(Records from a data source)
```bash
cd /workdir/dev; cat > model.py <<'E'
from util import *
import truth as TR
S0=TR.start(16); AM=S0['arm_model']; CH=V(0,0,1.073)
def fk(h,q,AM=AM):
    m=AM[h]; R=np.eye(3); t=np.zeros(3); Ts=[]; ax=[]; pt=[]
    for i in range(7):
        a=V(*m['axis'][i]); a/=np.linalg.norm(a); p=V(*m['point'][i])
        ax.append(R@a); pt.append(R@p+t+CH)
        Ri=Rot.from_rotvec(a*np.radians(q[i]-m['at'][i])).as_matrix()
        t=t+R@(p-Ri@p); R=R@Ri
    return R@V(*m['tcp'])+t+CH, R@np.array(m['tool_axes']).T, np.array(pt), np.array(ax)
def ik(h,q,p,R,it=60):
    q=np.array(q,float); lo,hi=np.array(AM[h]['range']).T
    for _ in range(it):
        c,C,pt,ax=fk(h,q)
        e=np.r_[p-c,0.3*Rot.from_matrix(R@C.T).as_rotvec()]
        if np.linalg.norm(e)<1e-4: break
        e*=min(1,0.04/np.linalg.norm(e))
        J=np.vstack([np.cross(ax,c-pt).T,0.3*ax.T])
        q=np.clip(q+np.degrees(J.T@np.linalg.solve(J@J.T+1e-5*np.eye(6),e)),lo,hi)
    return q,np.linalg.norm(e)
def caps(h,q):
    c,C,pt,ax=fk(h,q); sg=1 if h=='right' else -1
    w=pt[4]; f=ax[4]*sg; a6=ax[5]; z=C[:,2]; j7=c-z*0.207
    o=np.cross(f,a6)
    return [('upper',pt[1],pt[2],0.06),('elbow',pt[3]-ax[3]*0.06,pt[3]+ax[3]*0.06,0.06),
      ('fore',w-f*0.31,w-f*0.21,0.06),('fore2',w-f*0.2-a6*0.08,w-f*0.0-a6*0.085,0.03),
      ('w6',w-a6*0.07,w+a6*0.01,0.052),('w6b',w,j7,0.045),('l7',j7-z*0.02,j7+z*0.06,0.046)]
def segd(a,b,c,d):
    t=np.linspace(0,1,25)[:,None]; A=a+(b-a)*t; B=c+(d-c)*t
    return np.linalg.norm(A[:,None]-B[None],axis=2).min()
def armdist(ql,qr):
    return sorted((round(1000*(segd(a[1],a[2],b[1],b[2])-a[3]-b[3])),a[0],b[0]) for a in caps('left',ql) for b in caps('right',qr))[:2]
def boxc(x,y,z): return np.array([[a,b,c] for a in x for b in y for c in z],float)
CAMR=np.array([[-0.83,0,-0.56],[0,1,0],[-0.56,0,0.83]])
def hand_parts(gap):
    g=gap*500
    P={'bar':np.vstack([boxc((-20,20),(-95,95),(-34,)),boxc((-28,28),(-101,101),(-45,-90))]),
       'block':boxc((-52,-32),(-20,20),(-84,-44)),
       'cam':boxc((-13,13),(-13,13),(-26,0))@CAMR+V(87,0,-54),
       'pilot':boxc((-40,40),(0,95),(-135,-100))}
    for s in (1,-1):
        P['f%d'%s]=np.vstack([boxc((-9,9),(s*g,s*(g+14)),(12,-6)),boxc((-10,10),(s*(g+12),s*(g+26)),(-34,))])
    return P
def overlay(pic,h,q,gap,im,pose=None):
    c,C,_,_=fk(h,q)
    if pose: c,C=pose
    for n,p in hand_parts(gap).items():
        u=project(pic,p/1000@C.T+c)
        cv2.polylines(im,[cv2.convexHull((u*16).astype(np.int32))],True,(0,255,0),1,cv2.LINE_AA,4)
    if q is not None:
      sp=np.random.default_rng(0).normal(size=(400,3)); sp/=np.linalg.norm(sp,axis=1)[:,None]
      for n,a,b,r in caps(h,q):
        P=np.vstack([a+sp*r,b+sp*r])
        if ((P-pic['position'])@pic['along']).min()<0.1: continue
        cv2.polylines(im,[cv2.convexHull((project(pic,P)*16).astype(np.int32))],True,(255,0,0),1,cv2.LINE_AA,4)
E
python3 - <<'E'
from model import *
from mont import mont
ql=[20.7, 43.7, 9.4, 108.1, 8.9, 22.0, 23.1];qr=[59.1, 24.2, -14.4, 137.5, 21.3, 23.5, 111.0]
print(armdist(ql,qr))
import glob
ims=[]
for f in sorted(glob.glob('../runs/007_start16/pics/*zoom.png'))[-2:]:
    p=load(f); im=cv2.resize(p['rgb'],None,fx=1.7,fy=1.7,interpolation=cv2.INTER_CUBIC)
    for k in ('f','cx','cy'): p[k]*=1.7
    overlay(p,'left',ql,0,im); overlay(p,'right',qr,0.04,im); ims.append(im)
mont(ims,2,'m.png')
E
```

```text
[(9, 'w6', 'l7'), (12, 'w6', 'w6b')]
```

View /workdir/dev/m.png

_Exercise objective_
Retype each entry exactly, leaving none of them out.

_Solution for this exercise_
```bash
cd /workdir/dev; cat > model.py <<'E'
from util import *
import truth as TR
S0=TR.start(16); AM=S0['arm_model']; CH=V(0,0,1.073)
def fk(h,q,AM=AM):
    m=AM[h]; R=np.eye(3); t=np.zeros(3); Ts=[]; ax=[]; pt=[]
    for i in range(7):
        a=V(*m['axis'][i]); a/=np.linalg.norm(a); p=V(*m['point'][i])
        ax.append(R@a); pt.append(R@p+t+CH)
        Ri=Rot.from_rotvec(a*np.radians(q[i]-m['at'][i])).as_matrix()
        t=t+R@(p-Ri@p); R=R@Ri
    return R@V(*m['tcp'])+t+CH, R@np.array(m['tool_axes']).T, np.array(pt), np.array(ax)
def ik(h,q,p,R,it=60):
    q=np.array(q,float); lo,hi=np.array(AM[h]['range']).T
    for _ in range(it):
        c,C,pt,ax=fk(h,q)
        e=np.r_[p-c,0.3*Rot.from_matrix(R@C.T).as_rotvec()]
        if np.linalg.norm(e)<1e-4: break
        e*=min(1,0.04/np.linalg.norm(e))
        J=np.vstack([np.cross(ax,c-pt).T,0.3*ax.T])
        q=np.clip(q+np.degrees(J.T@np.linalg.solve(J@J.T+1e-5*np.eye(6),e)),lo,hi)
    return q,np.linalg.norm(e)
def caps(h,q):
    c,C,pt,ax=fk(h,q); sg=1 if h=='right' else -1
    w=pt[4]; f=ax[4]*sg; a6=ax[5]; z=C[:,2]; j7=c-z*0.207
    o=np.cross(f,a6)
    return [('upper',pt[1],pt[2],0.06),('elbow',pt[3]-ax[3]*0.06,pt[3]+ax[3]*0.06,0.06),
      ('fore',w-f*0.31,w-f*0.21,0.06),('fore2',w-f*0.2-a6*0.08,w-f*0.0-a6*0.085,0.03),
      ('w6',w-a6*0.07,w+a6*0.01,0.052),('w6b',w,j7,0.045),('l7',j7-z*0.02,j7+z*0.06,0.046)]
def segd(a,b,c,d):
    t=np.linspace(0,1,25)[:,None]; A=a+(b-a)*t; B=c+(d-c)*t
    return np.linalg.norm(A[:,None]-B[None],axis=2).min()
def armdist(ql,qr):
    return sorted((round(1000*(segd(a[1],a[2],b[1],b[2])-a[3]-b[3])),a[0],b[0]) for a in caps('left',ql) for b in caps('right',qr))[:2]
def boxc(x,y,z): return np.array([[a,b,c] for a in x for b in y for c in z],float)
CAMR=np.array([[-0.83,0,-0.56],[0,1,0],[-0.56,0,0.83]])
def hand_parts(gap):
    g=gap*500
    P={'bar':np.vstack([boxc((-20,20),(-95,95),(-34,)),boxc((-28,28),(-101,101),(-45,-90))]),
       'block':boxc((-52,-32),(-20,20),(-84,-44)),
       'cam':boxc((-13,13),(-13,13),(-26,0))@CAMR+V(87,0,-54),
       'pilot':boxc((-40,40),(0,95),(-135,-100))}
    for s in (1,-1):
        P['f%d'%s]=np.vstack([boxc((-9,9),(s*g,s*(g+14)),(12,-6)),boxc((-10,10),(s*(g+12),s*(g+26)),(-34,))])
    return P
def overlay(pic,h,q,gap,im,pose=None):
    c,C,_,_=fk(h,q)
    if pose: c,C=pose
    for n,p in hand_parts(gap).items():
        u=project(pic,p/1000@C.T+c)
        cv2.polylines(im,[cv2.convexHull((u*16).astype(np.int32))],True,(0,255,0),1,cv2.LINE_AA,4)
    if q is not None:
      sp=np.random.default_rng(0).normal(size=(400,3)); sp/=np.linalg.norm(sp,axis=1)[:,None]
      for n,a,b,r in caps(h,q):
        P=np.vstack([a+sp*r,b+sp*r])
        if ((P-pic['position'])@pic['along']).min()<0.1: continue
        cv2.polylines(im,[cv2.convexHull((project(pic,P)*16).astype(np.int32))],True,(255,0,0),1,cv2.LINE_AA,4)
E
python3 - <<'E'
from model import *
from mont import mont
ql=[20.7, 43.7, 9.4, 108.1, 8.9, 22.0, 23.1];qr=[59.1, 24.2, -14.4, 137.5, 21.3, 23.5, 111.0]
print(armdist(ql,qr))
import glob
ims=[]
for f in sorted(glob.glob('../runs/007_start16/pics/*zoom.png'))[-2:]:
    p=load(f); im=cv2.resize(p['rgb'],None,fx=1.7,fy=1.7,interpolation=cv2.INTER_CUBIC)
    for k in ('f','cx','cy'): p[k]*=1.7
    overlay(p,'left',ql,0,im); overlay(p,'right',qr,0.04,im); ims.append(im)
mont(ims,2,'m.png')
E
```

```text
[(9, 'w6', 'l7'), (12, 'w6', 'w6b')]
```

View /workdir/dev/m.png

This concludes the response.